Holy smokes, I'm curious did injure the knee falling? I am sure getting out must have been brutal.
 
Holy smokes, I'm curious did injure the knee falling? I am sure getting out must have been brutal.
Foolishly was in a steep rocky ravine with a heavy backpack on and a rock slipped out from under my right foot, which folded back to my left butt cheek, and the pack drove my right knee into the rocks and severed the tendon. My wife splinted me up (with what the EMT's said was the best backcountry splint they had seen) and climbed up to a ridge where she received a cell phone call from a friend who was going to meet us to take us back to trailhead. She called 911 and the sheriff deputy coached her on bringing up ONX on my phone so they got our coordinates. Two Bear Air out of Kalispell was there in about an hour to hoist us out to a waiting ambulance. Two Bear Air has this razzoo Bell 429 four bladed, twin engine helicopter with hoist and infrared capability. The pilot and crew were impressively professional and competent. We were extremely lucky they were on the ramp in Kalispell and ready to come get me. A Lewis & Clark County search and rescue team was dispatched, but the mountain was so steep they would have had a challenge dragging me down ... probably would have just sent me sledding down to the Missouri River, hoping I could tread water. :D
Splinted leg, looking down to canyon above Meriweather Landing.JPG
 
Foolishly was in a steep rocky ravine with a heavy backpack on and a rock slipped out from under my right foot, which folded back to my left butt cheek, and the pack drove my right knee into the rocks and severed the tendon.

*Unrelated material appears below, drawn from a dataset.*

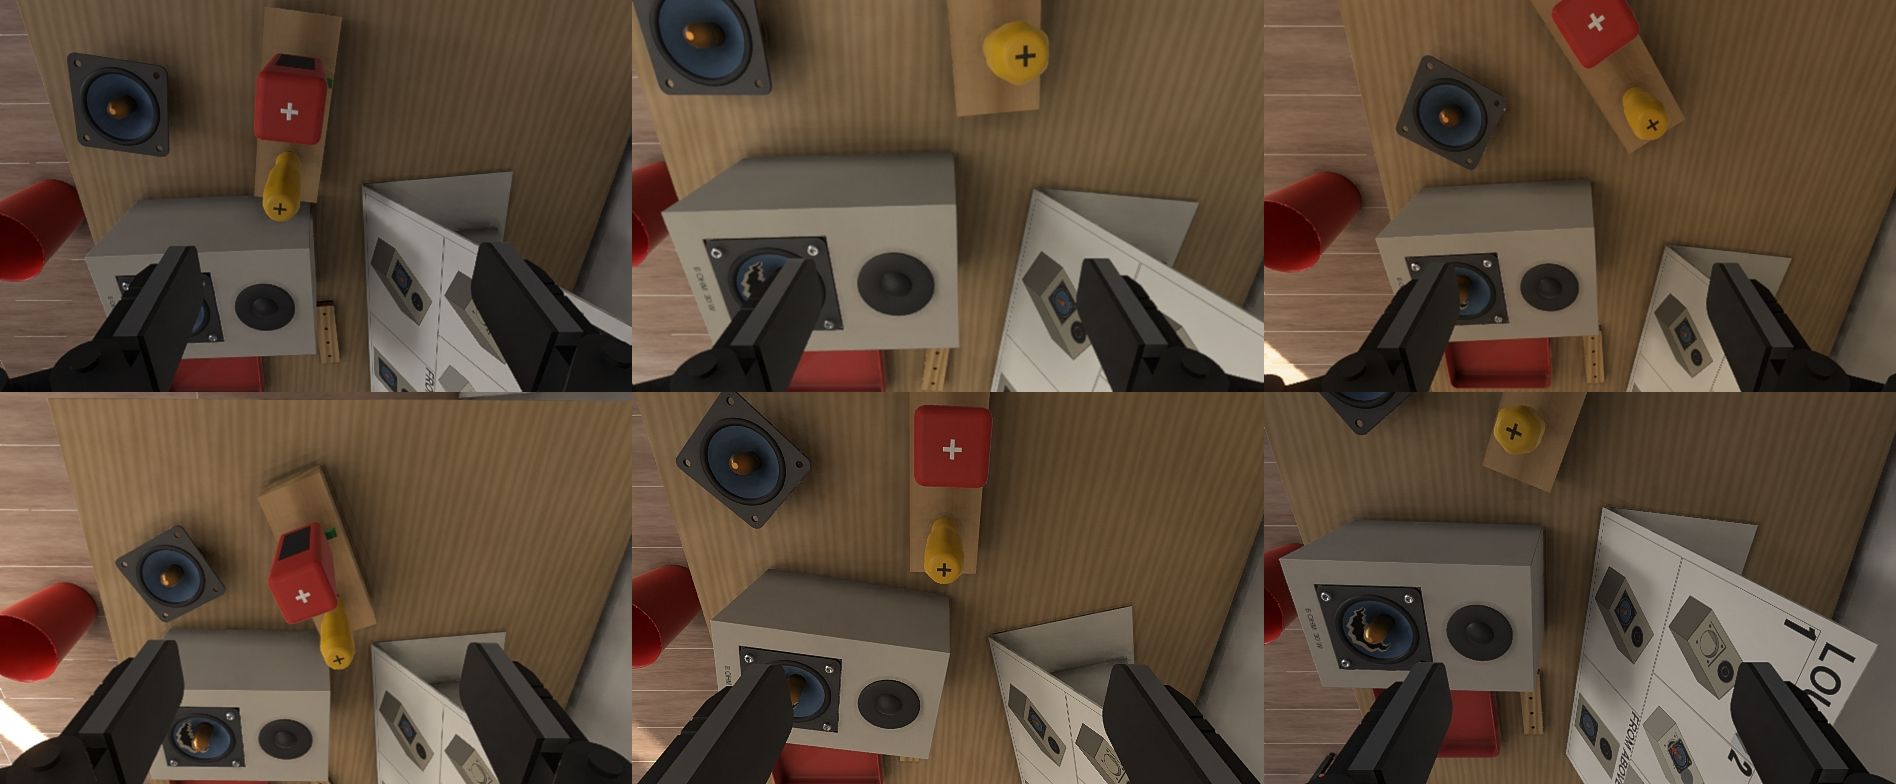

My wife splinted me up (with what the EMT's said was the best backcountry splint they had seen) and climbed up to a ridge where she received a cell phone call from a friend who was going to meet us to take us back to trailhead. She called 911 and the sheriff deputy coached her on bringing up ONX on my phone so they got our coordinates. Two Bear Air out of Kalispell was there in about an hour to hoist us out to a waiting ambulance. Two Bear Air has this razzoo Bell 429 four bladed, twin engine helicopter with hoist and infrared capability. The pilot and crew were impressively professional and competent. We were extremely lucky they were on the ramp in Kalispell and ready to come get me.
Next time tell Jim Bob hello. (And tell me the longer version of this someday.)
 
I appreciate all of of the stories. I think my biggest issue right now is the wife chattering in my ear about getting too old to be backpack hunting into the wilds. I told her the day I quit they will find me 5 miles beyond the trailhead, bow in hand and a smile on my face looking out over God's country both on earth and in Heaven.
 
I appreciate all of of the stories. I think my biggest issue right now is the wife chattering in my ear about getting too old to be backpack hunting into the wilds. I told her the day I quit they will find me 5 miles beyond the trailhead, bow in hand and a smile on my face looking out over God's country both on earth and in Heaven.
My wife and I have had this very same conversation more than once. You and I are on the same page.